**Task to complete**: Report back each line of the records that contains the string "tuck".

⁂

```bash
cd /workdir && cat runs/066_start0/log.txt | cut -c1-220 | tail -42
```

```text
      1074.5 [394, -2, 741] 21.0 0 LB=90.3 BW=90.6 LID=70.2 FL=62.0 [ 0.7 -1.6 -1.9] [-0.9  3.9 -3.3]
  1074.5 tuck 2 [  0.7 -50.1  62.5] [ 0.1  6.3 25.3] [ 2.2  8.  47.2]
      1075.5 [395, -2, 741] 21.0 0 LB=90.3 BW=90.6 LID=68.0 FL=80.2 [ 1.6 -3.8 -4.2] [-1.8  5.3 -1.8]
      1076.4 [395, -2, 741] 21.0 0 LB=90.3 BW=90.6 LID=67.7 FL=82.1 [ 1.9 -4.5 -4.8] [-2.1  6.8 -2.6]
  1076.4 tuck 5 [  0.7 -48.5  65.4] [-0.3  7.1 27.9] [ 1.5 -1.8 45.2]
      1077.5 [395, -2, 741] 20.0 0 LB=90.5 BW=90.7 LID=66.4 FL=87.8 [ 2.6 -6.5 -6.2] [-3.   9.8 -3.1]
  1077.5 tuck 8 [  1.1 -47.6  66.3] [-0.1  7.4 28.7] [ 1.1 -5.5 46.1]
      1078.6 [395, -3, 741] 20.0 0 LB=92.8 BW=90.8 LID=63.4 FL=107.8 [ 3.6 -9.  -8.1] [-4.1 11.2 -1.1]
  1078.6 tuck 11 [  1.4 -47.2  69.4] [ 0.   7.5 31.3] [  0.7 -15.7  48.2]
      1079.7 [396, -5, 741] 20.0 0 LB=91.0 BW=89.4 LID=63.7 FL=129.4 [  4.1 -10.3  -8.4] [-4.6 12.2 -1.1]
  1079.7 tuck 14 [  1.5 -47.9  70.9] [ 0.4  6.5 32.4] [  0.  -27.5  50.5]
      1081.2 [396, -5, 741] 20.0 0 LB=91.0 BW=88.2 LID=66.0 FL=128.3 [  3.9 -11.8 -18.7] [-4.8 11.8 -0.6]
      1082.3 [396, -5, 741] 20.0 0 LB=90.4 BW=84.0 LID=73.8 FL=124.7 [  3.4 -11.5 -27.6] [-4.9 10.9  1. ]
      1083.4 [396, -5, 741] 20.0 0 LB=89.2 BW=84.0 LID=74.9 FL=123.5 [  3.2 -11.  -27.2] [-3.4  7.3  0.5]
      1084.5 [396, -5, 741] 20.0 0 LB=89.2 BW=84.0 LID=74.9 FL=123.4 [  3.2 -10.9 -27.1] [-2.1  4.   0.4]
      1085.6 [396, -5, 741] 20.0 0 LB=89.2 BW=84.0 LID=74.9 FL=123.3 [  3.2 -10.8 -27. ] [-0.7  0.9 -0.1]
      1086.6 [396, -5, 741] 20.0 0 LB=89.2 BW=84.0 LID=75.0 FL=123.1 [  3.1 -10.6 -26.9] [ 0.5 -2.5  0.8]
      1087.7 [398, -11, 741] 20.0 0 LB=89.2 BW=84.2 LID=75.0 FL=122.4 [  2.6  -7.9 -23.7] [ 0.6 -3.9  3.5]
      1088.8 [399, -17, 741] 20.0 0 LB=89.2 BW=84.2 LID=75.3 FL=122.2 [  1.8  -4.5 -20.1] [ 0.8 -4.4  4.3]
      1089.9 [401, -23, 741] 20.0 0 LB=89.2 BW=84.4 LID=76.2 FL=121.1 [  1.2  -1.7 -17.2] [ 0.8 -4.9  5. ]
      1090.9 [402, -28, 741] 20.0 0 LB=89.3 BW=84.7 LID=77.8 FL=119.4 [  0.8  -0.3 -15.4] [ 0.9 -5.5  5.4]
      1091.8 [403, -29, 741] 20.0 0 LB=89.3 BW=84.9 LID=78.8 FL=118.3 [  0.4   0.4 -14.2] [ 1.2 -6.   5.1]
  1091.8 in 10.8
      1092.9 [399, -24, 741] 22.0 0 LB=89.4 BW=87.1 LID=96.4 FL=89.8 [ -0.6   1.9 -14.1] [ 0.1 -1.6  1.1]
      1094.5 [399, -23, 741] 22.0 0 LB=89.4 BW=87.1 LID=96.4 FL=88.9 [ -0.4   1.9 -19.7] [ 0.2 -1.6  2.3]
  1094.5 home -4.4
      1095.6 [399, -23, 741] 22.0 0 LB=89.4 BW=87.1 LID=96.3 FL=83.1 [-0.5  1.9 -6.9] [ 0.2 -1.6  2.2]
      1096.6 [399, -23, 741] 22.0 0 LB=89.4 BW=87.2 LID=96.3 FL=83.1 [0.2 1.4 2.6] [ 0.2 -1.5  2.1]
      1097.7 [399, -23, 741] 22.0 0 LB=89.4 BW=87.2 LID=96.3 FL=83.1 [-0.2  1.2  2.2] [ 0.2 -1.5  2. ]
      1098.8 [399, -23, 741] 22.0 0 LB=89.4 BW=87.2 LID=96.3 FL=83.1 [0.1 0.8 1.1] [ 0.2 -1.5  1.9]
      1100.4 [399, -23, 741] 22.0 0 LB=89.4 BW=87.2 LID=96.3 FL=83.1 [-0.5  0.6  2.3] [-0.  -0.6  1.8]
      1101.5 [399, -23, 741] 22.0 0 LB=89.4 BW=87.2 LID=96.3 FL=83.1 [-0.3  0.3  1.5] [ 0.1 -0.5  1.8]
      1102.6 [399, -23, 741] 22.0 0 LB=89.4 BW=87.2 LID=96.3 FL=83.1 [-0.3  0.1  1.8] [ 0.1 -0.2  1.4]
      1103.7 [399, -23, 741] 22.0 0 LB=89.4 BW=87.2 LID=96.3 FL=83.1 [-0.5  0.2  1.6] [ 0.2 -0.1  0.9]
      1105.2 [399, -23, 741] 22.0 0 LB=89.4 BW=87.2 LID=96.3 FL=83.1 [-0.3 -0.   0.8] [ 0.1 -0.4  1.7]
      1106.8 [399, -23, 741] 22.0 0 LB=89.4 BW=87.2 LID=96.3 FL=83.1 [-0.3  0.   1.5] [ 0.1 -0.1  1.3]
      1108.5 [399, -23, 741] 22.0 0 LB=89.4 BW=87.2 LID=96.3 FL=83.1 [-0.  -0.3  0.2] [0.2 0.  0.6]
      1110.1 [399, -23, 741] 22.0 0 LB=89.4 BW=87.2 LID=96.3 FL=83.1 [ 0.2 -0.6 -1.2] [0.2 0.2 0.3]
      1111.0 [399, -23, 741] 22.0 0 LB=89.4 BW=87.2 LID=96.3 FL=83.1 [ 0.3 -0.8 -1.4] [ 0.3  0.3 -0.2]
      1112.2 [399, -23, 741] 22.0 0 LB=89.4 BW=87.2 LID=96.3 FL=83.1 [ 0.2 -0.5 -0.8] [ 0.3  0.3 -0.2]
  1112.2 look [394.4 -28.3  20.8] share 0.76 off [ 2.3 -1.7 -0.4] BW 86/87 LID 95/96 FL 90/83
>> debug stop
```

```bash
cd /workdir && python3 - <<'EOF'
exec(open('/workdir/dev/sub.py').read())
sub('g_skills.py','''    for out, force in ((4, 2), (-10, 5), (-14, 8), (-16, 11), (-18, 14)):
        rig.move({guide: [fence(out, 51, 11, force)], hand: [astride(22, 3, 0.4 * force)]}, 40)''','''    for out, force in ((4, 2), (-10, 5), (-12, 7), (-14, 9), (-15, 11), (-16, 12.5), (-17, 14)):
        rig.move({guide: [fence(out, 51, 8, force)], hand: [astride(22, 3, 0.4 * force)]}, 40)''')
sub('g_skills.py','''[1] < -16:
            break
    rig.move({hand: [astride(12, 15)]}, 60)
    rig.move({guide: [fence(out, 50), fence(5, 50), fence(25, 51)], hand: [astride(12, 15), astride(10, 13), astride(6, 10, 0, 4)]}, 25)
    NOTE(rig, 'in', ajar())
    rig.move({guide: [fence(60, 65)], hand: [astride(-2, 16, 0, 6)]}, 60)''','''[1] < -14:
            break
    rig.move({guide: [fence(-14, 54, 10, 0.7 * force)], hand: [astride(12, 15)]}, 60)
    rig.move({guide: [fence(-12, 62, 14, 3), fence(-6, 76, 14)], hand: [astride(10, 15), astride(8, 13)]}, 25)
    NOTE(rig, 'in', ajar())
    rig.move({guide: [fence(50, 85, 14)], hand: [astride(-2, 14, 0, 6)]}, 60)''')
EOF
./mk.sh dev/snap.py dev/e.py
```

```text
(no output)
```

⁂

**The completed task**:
  1074.5 tuck 2 [  0.7 -50.1  62.5] [ 0.1  6.3 25.3] [ 2.2  8.  47.2]
  1076.4 tuck 5 [  0.7 -48.5  65.4] [-0.3  7.1 27.9] [ 1.5 -1.8 45.2]
  1077.5 tuck 8 [  1.1 -47.6  66.3] [-0.1  7.4 28.7] [ 1.1 -5.5 46.1]
  1078.6 tuck 11 [  1.4 -47.2  69.4] [ 0.   7.5 31.3] [  0.7 -15.7  48.2]
  1079.7 tuck 14 [  1.5 -47.9  70.9] [ 0.4  6.5 32.4] [  0.  -27.5  50.5]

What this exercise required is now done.